We were in a team meeting and I could see that there was erupting confusion around contacting customers in an effort to close some sales. There was a lot of respect for my sales & marketing manager in not stepping in on her turf when it came to customers. Where the problem arose, though, was in the fact that the team was confused as to who was supposed to be following up on some key sales activity that had begun prior to our organizational re-alignment.
Following rules are good, but when we allow following the rules to take precedence over common-sense business judgment we are more apt to do the wrong thing even though we followed the rules.

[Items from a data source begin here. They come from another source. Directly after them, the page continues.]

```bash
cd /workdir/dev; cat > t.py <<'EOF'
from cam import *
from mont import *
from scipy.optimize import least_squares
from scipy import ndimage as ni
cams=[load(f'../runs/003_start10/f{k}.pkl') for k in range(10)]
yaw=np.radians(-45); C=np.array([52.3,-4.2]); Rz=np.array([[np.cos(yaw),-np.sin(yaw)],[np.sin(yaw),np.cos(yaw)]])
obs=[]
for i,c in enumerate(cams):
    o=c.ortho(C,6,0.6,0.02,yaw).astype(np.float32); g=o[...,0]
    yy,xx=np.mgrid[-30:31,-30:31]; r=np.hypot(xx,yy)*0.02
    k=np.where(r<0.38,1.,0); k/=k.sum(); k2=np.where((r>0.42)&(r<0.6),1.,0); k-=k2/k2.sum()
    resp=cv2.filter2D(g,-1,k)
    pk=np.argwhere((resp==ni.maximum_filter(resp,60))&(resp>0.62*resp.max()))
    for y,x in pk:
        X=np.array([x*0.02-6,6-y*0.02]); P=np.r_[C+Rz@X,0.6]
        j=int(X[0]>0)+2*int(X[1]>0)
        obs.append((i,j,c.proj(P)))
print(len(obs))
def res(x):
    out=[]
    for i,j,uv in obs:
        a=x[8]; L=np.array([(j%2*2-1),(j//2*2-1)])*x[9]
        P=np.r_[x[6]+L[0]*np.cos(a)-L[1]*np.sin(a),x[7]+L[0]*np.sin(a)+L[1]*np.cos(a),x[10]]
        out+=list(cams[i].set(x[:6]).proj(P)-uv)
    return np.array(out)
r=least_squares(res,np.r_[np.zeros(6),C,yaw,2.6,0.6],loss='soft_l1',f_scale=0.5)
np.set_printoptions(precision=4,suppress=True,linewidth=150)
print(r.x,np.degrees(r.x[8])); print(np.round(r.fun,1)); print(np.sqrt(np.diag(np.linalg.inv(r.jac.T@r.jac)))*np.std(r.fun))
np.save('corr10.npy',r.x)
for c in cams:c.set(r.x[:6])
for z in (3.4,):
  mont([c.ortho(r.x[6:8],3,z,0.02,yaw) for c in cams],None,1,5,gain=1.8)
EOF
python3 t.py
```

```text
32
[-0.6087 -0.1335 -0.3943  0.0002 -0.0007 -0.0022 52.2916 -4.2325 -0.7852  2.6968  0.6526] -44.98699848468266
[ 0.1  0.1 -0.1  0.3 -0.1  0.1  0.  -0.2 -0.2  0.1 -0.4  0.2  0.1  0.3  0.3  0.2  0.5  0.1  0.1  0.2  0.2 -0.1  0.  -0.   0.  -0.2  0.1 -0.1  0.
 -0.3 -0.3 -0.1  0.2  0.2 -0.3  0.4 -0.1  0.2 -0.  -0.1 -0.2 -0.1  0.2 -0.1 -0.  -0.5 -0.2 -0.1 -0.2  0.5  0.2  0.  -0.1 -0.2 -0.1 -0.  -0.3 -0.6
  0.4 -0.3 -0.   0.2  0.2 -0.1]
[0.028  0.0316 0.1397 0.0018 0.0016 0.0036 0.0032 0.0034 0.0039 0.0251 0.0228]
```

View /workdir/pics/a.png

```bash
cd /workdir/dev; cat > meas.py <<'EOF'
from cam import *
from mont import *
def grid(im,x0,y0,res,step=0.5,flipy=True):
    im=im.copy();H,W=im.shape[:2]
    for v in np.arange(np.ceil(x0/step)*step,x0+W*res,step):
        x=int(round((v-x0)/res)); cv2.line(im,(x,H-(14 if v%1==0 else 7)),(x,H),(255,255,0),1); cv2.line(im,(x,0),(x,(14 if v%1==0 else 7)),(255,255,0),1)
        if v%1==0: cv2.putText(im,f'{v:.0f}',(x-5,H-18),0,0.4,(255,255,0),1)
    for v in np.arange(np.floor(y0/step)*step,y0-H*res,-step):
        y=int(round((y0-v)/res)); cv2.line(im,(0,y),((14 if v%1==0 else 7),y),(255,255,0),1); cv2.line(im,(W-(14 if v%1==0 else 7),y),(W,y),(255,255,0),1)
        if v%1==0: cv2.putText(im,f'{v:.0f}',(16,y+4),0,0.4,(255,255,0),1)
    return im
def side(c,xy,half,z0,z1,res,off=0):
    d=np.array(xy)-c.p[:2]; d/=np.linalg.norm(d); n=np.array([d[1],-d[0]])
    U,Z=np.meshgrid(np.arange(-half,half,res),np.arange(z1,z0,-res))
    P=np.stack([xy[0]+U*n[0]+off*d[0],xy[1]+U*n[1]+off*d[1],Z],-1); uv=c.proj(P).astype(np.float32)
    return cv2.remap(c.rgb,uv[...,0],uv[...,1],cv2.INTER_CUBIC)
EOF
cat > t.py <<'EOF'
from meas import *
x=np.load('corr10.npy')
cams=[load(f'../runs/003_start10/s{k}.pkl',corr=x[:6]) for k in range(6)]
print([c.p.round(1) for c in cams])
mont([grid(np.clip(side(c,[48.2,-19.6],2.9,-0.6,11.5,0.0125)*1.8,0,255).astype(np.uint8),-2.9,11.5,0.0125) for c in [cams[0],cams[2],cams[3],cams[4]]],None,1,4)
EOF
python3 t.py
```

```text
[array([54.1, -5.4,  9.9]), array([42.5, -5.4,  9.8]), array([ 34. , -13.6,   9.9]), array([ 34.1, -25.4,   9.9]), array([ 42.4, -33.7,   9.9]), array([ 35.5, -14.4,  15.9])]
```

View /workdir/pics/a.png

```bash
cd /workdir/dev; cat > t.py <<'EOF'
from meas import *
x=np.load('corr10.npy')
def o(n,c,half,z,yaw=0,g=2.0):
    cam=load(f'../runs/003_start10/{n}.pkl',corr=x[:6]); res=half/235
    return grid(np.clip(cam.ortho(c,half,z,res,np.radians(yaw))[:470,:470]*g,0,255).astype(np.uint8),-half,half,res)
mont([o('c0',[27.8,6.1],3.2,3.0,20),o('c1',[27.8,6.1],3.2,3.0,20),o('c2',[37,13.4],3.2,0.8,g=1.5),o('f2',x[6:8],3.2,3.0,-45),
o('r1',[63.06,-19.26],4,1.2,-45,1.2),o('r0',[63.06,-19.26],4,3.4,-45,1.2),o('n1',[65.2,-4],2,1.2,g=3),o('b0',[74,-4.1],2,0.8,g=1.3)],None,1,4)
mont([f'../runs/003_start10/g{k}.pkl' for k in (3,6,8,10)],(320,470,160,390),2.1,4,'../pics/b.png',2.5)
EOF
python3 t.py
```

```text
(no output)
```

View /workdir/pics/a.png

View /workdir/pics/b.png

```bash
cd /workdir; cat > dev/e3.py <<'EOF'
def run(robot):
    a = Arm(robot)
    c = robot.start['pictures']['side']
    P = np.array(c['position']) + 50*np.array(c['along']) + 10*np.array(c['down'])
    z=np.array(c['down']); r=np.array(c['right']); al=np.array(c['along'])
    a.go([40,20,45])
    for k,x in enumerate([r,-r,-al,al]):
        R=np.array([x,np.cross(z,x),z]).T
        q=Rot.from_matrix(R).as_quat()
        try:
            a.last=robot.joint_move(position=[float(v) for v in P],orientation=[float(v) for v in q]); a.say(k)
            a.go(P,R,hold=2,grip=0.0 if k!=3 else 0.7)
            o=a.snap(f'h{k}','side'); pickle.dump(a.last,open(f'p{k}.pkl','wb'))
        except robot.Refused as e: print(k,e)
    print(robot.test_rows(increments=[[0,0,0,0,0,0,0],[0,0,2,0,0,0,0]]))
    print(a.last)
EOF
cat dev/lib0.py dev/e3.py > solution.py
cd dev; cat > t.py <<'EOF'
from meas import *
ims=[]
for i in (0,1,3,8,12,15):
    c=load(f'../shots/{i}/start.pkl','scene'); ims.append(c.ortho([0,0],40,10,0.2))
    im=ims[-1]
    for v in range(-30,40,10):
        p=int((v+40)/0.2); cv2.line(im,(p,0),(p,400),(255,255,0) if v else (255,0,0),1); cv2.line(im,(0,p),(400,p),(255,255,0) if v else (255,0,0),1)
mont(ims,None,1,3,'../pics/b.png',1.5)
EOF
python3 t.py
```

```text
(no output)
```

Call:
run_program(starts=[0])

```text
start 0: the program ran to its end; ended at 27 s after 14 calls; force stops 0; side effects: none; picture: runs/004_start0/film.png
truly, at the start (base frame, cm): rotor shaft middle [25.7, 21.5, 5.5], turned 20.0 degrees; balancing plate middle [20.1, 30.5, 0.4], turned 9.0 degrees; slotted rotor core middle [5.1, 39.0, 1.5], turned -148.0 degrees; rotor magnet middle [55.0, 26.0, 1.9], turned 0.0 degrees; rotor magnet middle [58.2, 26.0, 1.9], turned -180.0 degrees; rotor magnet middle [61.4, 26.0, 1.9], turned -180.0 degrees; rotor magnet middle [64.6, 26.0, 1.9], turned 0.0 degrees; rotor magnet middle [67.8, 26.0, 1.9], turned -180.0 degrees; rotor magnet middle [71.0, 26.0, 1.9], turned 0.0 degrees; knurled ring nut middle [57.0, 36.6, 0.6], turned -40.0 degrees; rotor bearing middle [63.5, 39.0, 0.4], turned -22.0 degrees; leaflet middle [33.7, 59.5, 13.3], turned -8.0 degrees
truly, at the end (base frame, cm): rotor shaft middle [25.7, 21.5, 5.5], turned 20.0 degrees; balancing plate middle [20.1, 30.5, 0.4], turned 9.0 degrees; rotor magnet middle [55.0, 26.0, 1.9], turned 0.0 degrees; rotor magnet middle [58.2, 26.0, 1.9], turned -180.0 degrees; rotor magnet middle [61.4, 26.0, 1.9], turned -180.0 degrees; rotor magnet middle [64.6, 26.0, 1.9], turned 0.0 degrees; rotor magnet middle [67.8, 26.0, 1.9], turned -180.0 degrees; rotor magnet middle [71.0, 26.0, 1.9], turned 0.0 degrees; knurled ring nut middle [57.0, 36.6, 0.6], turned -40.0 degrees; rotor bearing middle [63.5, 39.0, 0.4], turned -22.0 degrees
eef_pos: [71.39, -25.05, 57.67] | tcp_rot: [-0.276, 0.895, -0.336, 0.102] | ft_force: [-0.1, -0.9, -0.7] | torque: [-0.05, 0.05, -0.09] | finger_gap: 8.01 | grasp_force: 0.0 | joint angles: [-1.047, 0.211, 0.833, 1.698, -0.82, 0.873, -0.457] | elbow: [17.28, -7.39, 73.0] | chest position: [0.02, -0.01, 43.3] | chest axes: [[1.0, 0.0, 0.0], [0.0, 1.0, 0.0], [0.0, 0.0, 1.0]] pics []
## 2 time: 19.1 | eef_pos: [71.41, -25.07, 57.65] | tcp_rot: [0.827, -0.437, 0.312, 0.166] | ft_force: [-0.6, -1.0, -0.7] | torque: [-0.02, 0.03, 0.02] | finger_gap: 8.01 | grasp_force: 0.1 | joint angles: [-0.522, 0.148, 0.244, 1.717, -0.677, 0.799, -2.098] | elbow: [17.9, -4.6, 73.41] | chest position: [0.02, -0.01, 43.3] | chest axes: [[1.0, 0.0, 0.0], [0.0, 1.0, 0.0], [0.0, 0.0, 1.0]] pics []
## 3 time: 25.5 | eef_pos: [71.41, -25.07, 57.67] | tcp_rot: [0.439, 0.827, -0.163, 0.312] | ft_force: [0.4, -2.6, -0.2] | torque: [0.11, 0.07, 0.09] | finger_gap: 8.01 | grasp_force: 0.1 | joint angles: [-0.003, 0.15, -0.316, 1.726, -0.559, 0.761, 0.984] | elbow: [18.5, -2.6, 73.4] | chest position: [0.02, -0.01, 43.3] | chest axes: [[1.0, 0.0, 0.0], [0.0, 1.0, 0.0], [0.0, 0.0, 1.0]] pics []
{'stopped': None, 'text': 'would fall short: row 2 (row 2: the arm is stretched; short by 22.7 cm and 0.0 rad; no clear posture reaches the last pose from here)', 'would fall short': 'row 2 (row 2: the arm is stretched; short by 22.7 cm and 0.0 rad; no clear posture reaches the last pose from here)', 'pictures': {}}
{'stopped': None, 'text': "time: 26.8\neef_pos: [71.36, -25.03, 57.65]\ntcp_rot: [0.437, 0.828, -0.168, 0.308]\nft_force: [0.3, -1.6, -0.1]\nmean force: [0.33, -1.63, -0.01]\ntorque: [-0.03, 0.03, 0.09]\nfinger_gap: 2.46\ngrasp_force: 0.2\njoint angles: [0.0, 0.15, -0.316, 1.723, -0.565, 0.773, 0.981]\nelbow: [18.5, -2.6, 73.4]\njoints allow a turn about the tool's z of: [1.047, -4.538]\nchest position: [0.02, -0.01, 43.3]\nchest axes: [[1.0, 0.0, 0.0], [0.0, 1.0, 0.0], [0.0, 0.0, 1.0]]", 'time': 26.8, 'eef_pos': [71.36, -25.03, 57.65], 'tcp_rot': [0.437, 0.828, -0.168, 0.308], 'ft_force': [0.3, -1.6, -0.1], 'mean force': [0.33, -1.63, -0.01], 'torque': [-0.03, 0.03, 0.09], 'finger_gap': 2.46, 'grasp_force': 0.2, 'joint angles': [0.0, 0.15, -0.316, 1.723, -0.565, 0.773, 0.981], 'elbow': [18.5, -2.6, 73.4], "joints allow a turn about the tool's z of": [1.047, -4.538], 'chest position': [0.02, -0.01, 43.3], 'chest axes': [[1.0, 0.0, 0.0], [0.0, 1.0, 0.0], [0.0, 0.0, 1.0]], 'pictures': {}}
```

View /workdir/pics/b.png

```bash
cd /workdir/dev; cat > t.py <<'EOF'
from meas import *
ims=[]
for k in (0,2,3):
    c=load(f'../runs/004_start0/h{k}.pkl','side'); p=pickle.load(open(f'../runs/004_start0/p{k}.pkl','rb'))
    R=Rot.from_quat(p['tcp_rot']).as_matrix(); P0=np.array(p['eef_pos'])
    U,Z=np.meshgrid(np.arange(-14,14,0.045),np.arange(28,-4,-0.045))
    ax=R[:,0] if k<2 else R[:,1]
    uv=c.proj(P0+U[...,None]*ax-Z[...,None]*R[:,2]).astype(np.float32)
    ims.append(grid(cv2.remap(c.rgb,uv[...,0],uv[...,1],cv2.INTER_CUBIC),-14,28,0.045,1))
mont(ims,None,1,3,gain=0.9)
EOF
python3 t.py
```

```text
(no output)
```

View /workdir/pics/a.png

Take this to an extreme and now you're a walking, talking organizational robot who allows business judgment to atrophy just like an unused muscle.
Be keen to the rules, but if you see you're about to do the wrong thing then put the rule to question. You may not do something the right way, but at least you'll have done the right thing, which I'll take any day of the year.
Lonnie Pacelli
Keynote Speaker | Board Director | Autism Advocate | Author | Project Management Expert | Microsoft/Accenture Veteran See his books on Amazon.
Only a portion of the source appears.